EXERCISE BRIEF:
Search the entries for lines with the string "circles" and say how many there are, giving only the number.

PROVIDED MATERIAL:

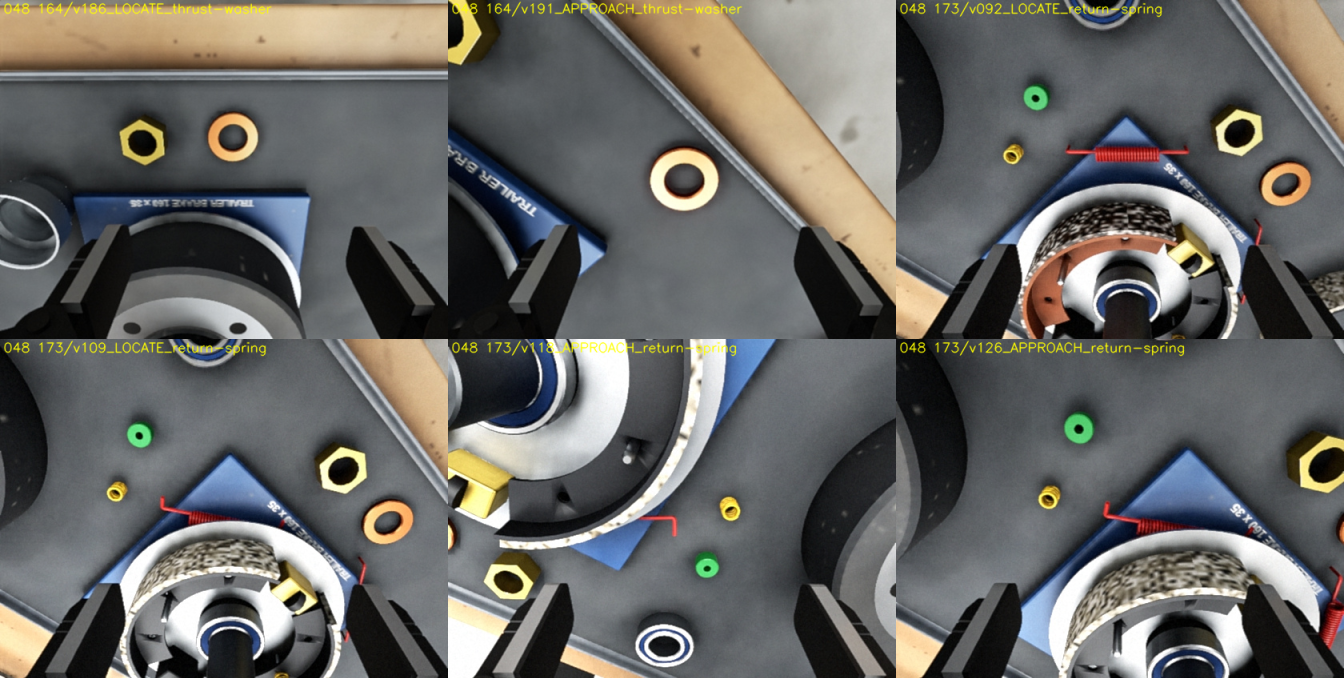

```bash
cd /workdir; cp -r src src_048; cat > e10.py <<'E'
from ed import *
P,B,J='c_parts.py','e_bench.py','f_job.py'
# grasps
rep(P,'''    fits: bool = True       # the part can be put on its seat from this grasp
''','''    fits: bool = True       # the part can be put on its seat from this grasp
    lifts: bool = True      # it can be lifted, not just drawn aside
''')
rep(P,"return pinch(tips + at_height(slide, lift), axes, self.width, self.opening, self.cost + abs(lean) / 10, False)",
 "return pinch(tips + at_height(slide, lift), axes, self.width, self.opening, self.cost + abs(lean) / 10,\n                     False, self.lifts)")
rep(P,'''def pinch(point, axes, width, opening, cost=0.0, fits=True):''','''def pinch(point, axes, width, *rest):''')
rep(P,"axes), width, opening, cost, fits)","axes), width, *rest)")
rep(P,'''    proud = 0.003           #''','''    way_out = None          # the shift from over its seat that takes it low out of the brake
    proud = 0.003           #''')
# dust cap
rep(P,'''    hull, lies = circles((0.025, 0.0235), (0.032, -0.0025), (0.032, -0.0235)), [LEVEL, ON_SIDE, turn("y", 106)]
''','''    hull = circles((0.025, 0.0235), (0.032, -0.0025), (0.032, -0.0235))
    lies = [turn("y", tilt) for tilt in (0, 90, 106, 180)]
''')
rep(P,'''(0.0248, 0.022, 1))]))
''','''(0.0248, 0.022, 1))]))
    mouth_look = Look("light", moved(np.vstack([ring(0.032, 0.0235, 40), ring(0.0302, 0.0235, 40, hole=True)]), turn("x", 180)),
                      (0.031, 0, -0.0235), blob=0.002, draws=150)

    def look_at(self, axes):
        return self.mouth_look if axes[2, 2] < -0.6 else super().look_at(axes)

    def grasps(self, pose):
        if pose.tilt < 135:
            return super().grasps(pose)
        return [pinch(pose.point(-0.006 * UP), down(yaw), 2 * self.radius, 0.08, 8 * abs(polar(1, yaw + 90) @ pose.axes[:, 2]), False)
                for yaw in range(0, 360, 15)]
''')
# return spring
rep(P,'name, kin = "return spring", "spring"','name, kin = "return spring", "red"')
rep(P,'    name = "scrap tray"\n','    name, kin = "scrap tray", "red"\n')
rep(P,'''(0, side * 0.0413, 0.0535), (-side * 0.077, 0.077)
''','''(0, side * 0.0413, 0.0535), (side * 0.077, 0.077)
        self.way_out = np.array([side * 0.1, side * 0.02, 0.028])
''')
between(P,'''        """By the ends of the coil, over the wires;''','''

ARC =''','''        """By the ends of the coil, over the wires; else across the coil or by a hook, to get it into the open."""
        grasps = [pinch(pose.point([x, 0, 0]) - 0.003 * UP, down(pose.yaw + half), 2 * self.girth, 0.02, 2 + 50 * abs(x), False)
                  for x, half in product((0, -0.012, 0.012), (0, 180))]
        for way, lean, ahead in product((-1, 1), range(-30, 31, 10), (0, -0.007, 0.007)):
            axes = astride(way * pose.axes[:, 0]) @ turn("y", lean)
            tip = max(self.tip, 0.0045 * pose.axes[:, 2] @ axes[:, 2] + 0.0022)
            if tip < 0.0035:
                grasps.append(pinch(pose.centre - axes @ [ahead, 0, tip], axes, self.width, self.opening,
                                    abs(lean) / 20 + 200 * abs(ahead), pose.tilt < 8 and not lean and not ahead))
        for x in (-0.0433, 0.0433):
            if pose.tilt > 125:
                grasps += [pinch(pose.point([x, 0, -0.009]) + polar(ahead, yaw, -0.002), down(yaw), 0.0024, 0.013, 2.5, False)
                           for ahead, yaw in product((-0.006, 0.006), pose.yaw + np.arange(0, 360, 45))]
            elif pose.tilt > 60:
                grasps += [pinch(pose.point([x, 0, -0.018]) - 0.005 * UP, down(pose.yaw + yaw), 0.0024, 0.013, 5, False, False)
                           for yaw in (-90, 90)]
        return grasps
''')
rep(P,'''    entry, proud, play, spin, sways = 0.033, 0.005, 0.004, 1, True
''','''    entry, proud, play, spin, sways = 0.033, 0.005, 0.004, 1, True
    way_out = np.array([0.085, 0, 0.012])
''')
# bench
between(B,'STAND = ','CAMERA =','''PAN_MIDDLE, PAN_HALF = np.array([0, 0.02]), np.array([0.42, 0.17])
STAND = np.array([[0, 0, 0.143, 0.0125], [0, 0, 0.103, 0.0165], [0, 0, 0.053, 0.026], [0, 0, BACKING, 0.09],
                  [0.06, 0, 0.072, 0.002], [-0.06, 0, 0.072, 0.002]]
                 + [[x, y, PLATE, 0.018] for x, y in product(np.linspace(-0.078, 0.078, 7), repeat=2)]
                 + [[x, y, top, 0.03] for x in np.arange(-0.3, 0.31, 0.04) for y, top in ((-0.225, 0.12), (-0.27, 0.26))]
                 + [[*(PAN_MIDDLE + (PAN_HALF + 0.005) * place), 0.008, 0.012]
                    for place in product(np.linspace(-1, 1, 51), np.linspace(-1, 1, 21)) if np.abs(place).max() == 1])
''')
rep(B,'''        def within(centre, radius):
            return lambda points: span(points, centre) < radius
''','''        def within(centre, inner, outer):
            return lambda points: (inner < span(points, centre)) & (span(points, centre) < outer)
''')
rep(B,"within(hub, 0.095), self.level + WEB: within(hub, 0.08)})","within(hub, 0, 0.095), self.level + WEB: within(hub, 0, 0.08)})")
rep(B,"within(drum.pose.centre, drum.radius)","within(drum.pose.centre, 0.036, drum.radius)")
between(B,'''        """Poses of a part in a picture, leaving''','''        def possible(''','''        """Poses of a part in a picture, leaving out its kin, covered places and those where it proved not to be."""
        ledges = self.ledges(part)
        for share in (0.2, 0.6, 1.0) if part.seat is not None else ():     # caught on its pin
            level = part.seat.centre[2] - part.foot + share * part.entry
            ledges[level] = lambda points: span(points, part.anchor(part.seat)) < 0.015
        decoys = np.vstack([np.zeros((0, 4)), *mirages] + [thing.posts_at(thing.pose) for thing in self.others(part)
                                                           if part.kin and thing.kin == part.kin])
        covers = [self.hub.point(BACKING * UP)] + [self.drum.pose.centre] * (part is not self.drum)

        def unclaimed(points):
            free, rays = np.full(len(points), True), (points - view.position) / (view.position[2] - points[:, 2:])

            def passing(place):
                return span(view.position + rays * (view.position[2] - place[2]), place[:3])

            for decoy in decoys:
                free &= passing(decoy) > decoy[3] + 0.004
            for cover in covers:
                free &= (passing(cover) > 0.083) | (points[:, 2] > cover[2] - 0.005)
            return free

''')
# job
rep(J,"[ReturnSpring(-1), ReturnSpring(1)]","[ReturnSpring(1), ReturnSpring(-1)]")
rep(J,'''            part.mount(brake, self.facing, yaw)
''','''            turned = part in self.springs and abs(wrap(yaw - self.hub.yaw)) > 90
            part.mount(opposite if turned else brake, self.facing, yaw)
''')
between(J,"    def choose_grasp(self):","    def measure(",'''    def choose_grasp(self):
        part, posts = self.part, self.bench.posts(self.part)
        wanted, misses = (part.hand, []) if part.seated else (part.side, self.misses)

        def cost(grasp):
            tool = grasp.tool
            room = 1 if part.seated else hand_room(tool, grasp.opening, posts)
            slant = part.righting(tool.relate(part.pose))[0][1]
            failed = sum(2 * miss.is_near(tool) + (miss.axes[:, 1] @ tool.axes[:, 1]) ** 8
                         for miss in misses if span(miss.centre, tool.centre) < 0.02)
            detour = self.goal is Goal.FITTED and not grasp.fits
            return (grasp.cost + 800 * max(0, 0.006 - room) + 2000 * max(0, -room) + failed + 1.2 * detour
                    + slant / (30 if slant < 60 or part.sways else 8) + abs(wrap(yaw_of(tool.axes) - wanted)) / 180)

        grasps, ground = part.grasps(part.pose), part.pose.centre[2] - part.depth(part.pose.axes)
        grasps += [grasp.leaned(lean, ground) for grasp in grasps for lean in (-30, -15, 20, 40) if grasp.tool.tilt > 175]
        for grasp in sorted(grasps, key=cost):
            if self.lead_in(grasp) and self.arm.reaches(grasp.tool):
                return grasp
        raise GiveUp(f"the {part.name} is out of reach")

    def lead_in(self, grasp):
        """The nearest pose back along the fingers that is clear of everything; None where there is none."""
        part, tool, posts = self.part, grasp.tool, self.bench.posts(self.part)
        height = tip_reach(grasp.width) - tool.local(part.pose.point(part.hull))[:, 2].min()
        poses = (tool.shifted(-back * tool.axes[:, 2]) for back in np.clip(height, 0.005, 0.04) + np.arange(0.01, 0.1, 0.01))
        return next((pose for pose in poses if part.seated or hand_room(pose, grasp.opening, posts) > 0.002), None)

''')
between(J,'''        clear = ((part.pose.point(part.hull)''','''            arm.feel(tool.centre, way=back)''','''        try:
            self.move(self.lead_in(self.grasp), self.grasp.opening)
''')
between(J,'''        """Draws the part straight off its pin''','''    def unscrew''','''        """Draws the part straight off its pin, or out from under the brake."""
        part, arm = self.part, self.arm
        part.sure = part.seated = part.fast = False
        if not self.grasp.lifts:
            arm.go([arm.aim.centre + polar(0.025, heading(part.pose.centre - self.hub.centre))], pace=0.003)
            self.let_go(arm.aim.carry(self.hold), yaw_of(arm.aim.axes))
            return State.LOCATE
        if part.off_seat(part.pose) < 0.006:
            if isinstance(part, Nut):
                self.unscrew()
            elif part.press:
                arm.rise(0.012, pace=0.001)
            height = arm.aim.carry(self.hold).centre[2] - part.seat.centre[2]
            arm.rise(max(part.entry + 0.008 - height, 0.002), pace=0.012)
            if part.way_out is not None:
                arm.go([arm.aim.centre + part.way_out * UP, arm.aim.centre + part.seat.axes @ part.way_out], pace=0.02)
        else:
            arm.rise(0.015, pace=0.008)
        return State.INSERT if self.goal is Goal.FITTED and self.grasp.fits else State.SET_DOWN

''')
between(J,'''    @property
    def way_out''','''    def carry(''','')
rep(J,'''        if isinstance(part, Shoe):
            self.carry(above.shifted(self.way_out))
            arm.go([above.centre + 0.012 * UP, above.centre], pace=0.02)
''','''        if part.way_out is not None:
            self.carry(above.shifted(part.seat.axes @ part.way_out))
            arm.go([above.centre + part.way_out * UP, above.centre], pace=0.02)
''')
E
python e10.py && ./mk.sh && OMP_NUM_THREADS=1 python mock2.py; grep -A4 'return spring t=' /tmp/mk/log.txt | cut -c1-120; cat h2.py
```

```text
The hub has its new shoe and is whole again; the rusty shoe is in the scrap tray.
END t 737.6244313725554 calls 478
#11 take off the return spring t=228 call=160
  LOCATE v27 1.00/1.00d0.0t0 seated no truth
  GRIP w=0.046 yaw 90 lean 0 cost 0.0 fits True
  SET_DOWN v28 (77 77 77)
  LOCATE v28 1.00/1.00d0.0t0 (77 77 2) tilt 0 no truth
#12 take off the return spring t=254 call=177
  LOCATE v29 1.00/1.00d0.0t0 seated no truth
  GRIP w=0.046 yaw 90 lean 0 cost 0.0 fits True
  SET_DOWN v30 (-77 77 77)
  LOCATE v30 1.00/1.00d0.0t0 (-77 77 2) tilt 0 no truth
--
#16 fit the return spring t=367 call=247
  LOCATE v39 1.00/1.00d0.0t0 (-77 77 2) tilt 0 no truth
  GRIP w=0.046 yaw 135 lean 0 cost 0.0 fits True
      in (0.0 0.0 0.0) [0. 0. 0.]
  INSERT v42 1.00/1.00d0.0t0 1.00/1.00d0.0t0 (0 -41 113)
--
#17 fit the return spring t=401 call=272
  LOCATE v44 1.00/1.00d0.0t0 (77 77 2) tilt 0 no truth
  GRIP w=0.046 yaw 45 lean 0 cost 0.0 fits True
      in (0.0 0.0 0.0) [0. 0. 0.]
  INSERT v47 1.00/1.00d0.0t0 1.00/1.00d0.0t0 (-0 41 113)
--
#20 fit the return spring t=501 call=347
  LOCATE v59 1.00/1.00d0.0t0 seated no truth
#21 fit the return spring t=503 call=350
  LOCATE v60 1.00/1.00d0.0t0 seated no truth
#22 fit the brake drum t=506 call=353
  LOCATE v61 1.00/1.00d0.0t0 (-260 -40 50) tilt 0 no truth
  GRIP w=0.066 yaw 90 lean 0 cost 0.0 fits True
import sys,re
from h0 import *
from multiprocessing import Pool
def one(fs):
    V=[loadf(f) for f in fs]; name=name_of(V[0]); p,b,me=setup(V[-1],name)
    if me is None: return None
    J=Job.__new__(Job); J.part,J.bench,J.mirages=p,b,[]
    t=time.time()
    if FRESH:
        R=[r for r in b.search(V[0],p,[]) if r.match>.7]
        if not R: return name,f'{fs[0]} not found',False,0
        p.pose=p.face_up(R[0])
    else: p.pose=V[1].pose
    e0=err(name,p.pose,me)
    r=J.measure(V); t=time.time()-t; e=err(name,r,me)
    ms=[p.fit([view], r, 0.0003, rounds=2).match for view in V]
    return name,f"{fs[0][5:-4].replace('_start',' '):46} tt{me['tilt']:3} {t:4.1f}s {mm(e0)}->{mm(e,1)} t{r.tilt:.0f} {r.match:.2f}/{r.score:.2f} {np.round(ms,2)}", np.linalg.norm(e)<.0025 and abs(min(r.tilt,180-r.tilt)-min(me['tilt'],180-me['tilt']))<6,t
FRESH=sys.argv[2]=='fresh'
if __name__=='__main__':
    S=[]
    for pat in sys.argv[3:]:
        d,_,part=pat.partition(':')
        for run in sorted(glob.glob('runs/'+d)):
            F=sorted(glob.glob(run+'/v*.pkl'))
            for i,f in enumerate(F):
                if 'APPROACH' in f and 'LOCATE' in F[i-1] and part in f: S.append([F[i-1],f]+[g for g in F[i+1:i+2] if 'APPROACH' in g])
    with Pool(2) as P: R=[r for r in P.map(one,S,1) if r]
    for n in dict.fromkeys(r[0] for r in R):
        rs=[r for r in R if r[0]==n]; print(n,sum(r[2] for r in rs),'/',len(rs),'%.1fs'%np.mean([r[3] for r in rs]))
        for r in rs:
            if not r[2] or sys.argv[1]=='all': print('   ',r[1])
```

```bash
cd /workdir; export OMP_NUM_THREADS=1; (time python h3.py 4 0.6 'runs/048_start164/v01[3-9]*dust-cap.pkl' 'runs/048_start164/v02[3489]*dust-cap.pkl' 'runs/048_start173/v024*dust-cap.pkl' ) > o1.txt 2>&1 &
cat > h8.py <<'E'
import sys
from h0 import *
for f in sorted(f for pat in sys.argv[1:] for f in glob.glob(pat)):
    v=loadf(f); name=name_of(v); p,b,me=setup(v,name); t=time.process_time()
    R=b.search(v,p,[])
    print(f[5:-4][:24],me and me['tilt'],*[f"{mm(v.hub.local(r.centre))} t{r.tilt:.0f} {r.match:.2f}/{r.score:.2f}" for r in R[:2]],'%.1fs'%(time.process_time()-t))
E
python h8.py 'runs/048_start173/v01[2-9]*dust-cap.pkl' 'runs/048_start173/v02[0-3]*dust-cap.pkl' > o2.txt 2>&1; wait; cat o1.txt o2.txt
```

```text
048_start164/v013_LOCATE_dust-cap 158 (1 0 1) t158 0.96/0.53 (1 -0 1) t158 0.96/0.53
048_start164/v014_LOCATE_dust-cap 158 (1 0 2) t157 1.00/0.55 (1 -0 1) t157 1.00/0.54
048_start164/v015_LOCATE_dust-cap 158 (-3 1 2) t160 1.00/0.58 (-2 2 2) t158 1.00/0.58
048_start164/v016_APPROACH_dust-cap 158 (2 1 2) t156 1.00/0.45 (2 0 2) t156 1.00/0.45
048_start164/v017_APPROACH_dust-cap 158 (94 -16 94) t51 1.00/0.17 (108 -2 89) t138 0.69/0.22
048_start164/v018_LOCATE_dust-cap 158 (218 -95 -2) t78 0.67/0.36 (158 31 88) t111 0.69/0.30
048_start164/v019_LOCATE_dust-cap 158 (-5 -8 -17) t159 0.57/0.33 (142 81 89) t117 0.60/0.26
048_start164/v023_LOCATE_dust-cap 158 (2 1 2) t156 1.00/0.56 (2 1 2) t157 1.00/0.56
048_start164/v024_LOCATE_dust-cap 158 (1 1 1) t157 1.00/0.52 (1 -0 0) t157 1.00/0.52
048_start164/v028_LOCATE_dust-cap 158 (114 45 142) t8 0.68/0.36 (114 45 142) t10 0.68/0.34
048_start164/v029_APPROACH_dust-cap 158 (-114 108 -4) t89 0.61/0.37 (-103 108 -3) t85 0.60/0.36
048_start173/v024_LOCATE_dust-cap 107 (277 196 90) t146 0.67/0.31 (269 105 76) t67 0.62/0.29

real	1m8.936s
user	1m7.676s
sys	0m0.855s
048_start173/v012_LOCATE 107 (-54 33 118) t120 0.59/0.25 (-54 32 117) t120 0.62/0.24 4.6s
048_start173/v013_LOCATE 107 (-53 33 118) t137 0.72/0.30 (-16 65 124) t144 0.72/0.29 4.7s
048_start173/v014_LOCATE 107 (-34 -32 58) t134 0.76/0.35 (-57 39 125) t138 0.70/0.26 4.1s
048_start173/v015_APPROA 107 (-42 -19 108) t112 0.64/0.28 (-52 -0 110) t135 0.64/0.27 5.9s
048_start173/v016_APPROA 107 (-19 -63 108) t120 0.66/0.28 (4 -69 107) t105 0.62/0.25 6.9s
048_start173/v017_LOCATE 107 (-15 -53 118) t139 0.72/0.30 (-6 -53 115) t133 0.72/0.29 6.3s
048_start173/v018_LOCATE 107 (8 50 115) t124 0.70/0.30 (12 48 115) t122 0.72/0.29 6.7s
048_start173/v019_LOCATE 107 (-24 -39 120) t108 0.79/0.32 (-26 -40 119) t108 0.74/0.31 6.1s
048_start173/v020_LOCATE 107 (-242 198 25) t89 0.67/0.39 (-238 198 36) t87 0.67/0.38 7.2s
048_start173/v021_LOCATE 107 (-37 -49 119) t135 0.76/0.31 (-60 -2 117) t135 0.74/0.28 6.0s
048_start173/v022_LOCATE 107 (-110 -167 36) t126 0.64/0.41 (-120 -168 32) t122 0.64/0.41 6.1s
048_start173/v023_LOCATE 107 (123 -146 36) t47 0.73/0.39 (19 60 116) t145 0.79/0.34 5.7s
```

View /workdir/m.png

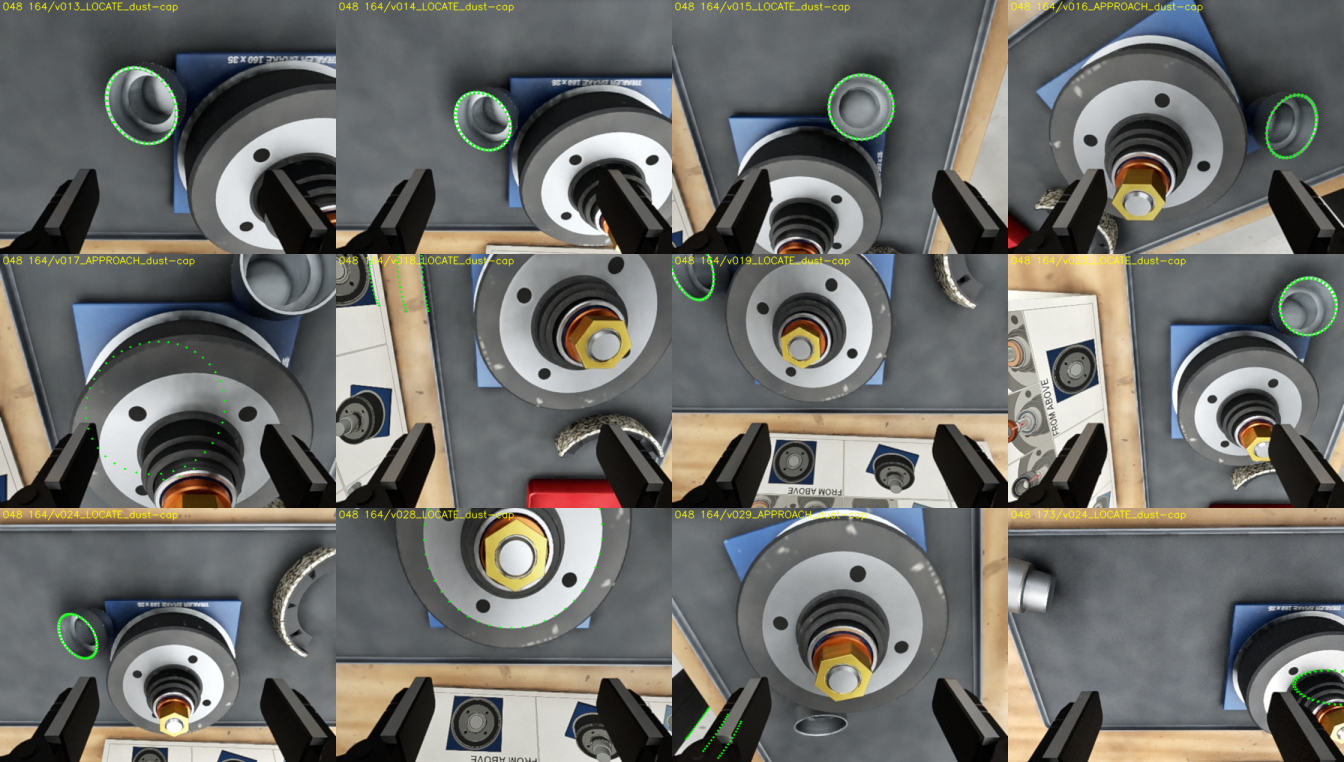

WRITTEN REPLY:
2